Но разум человека сильнее наших рефлексов, в том числе и обонятельных. И вот этот запах чужой мысли, непохожей на мою, часто вызывает намного более прочное и намного более опасное ощущение у человека, нежели если просто человек долго не мылся. Еще никто не начинал войны, потому что соседи плохо и редко моются. Начинали войну, потому что соседи иначе думают о Боге. Вот это бывало, что и говорить. В том числе и в русской истории. Бывали у нас и религиозные войны. Во всяком случае, многие войны, такие, как завоевание Казани, подавались как религиозные. Но была ли в России традиция веротерпимости? Говорит Григорий Зобин, православный, историк церкви.

Григорий Зобин:

Это, прежде всего, одна из самых драгоценных жемчужин русского православия, слишком поздно замеченная жемчужина. Я имею в виду преподобного Нила Сорского и Заволжских старцев. Нил Сорский и Заволжские старцы жили на рубеже пятнадцатого-шестнадцатого веков. В то время шла кампания по борьбе с ересью жидовствующих, где особую активность проявляли и Иосиф Володский, и еще раньше - епископ Новгородский Геннадий, личность, кстати говоря, очень незаурядная и неоднозначная в истории русской церкви.

В ход шли и такие средства, как наша православная инквизиция, где епископ Геннадий, в своих письмах, примером, в общем-то, борьбы с еретиками ставил Московскому князю испанского короля, который, по его словам, хорошо "почистил Испанию".

Нил Сорский и Заволжские старцы провозглашали совсем другое отношение к еретикам, говорили о том, что их нужно обращать не огнем и мечом, а кротостью и любовью, и огромной терпимостью. Обращать личным примером, самой своей жизнью свидетельствуя о Христе.

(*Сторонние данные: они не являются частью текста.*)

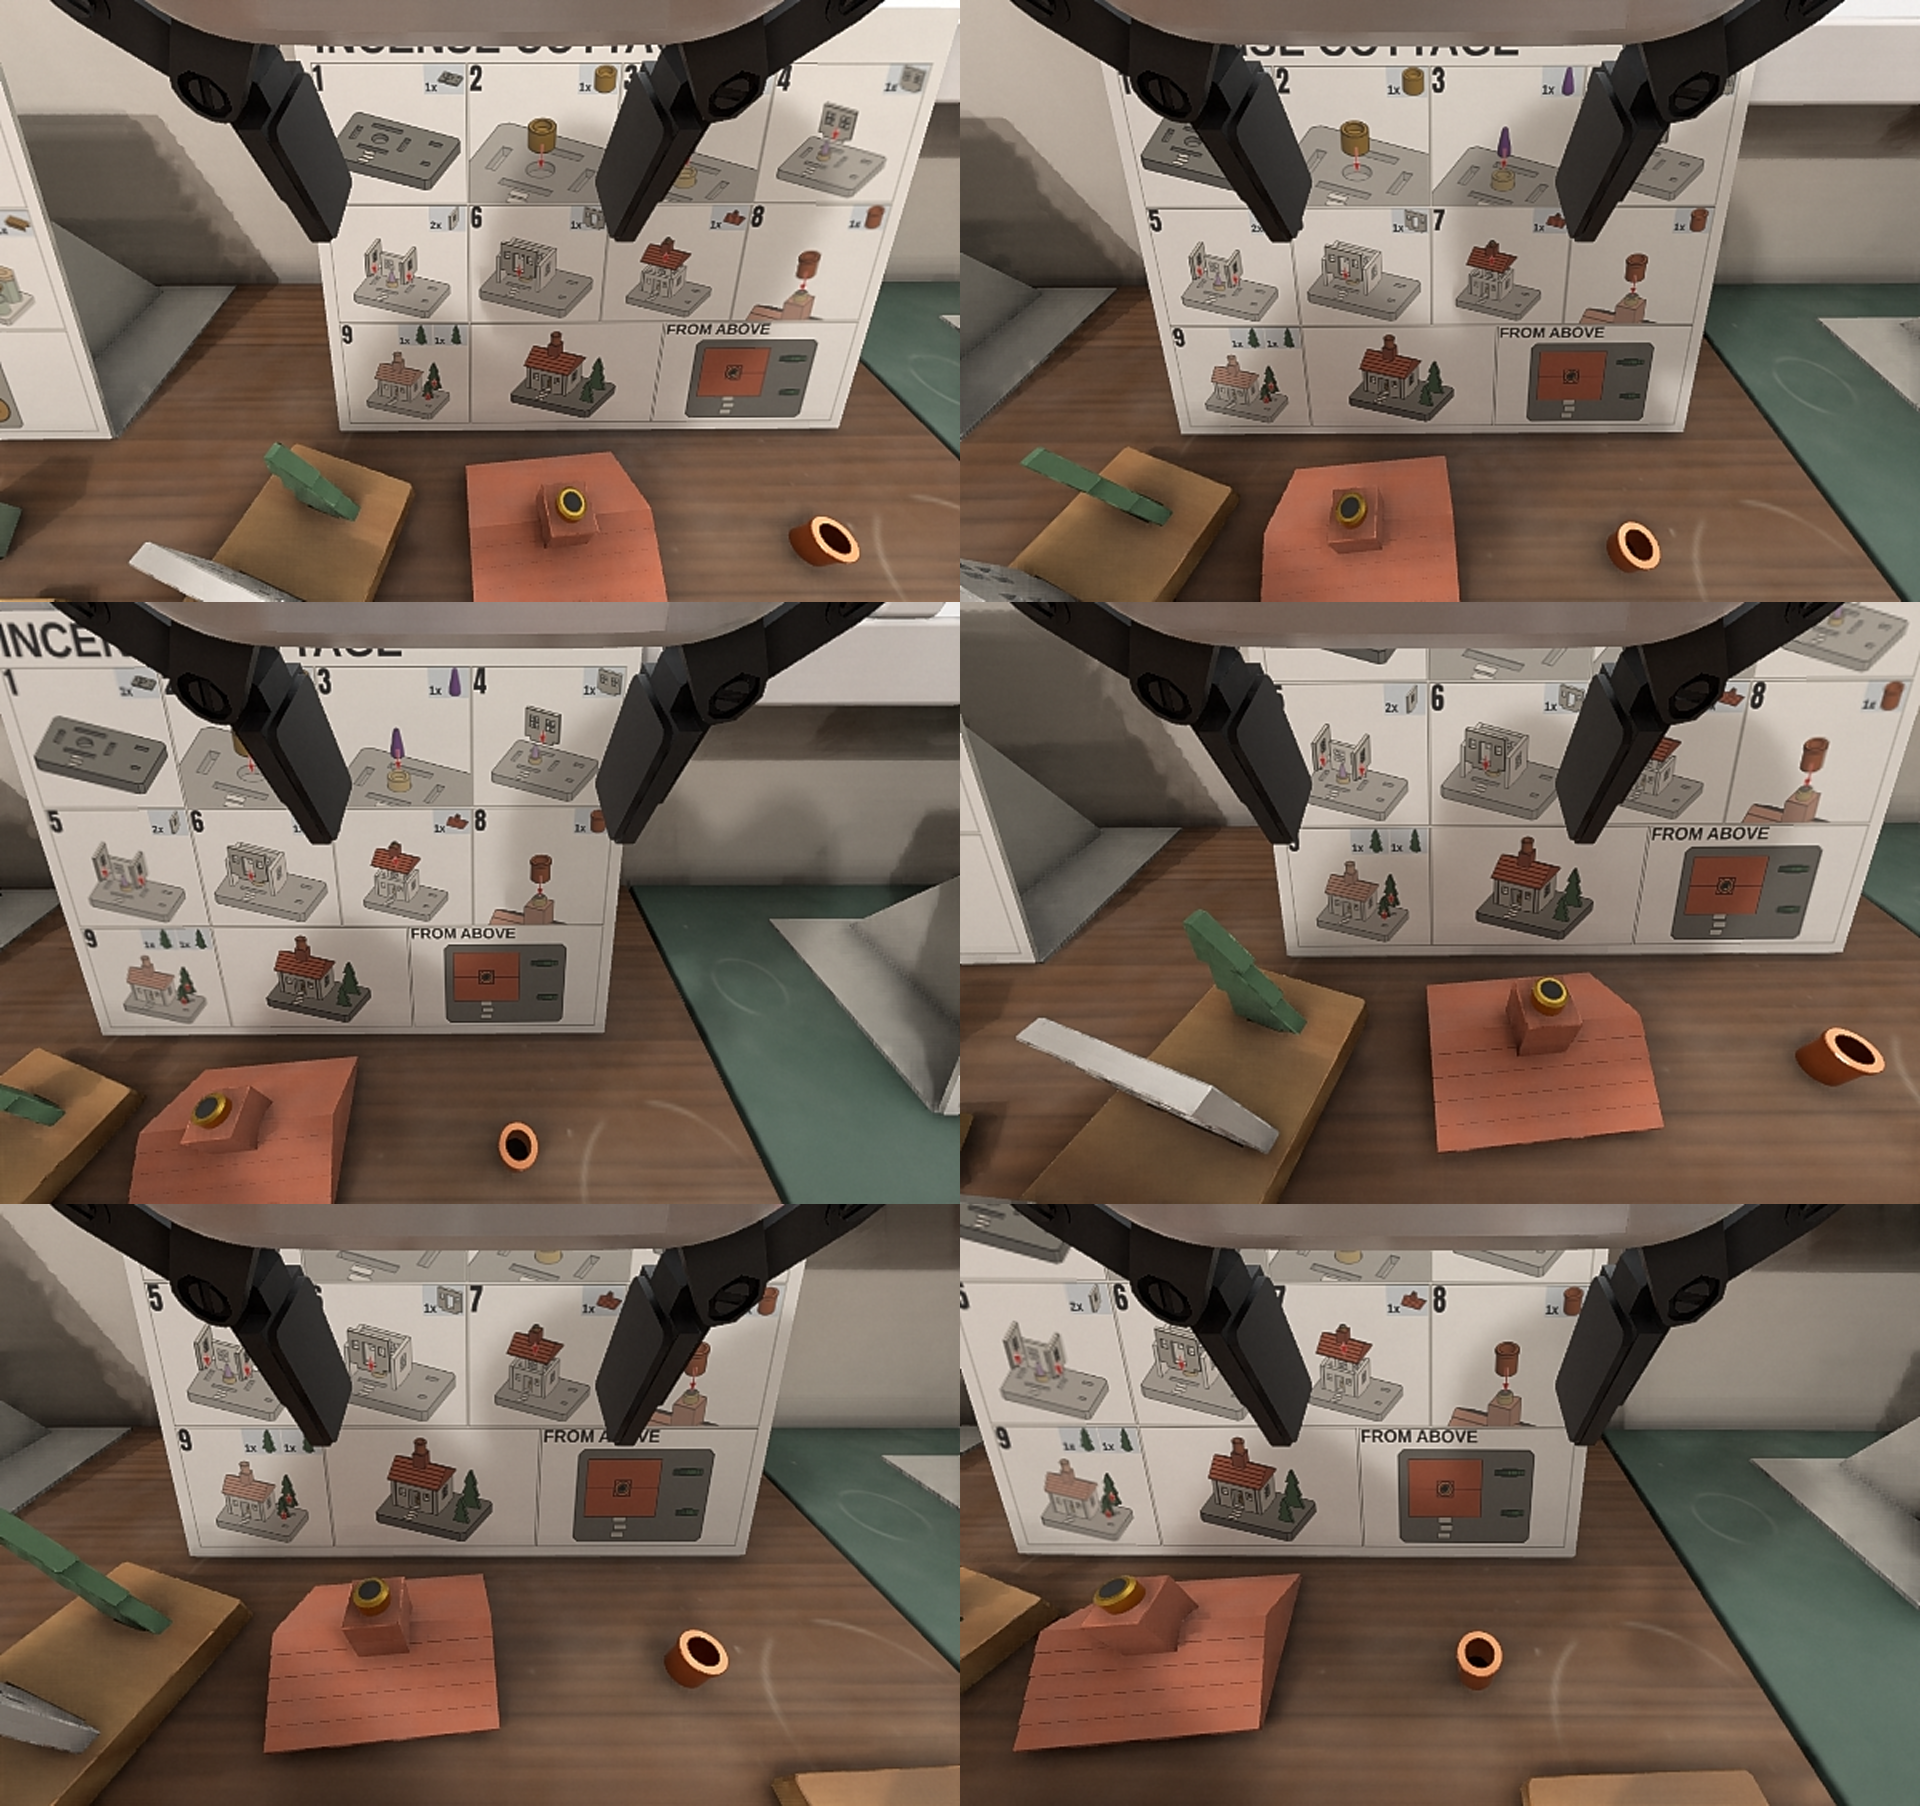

К сожалению, у нас возобладала тенденция Иосифа Володского, но лучшее в истории православия связано все же с традицией преподобного Нила Сорского. С его традицией связаны и преподобный Серафим Саровский, и Оптинские старцы.

Яков Кротов:

Говорил Григорий Зобин. Есть ли в истории русского православия своя традиция, на которой может быть основана веротерпимость? Говорит Николай Шабуров, заведующий кафедрой религиоведения Российского государственного гуманитарного университета.

Николай Шабуров:

Мне кажется, что такой артикулированной традиции действительно нет. Но что было? Обычно указывают, скажем, на Нила Сорского, на нестяжателей, на Заволжских старцев, которые выступали против преследования еретиков, во всяком случае, против применения к ним смертной казни.

Но мне кажется, я тут соглашусь с Сергеем Сергеевичем Аверинцевым, который как раз по этому поводу писал, что здесь речь идет, скорее, не о терпимости, в таком, концептуальном понимании этого слова, так, как это потом сложилось в новой европейской культуре, а о евангельском милосердии, милосердии к грешникам, в самом таком глубоком понимании.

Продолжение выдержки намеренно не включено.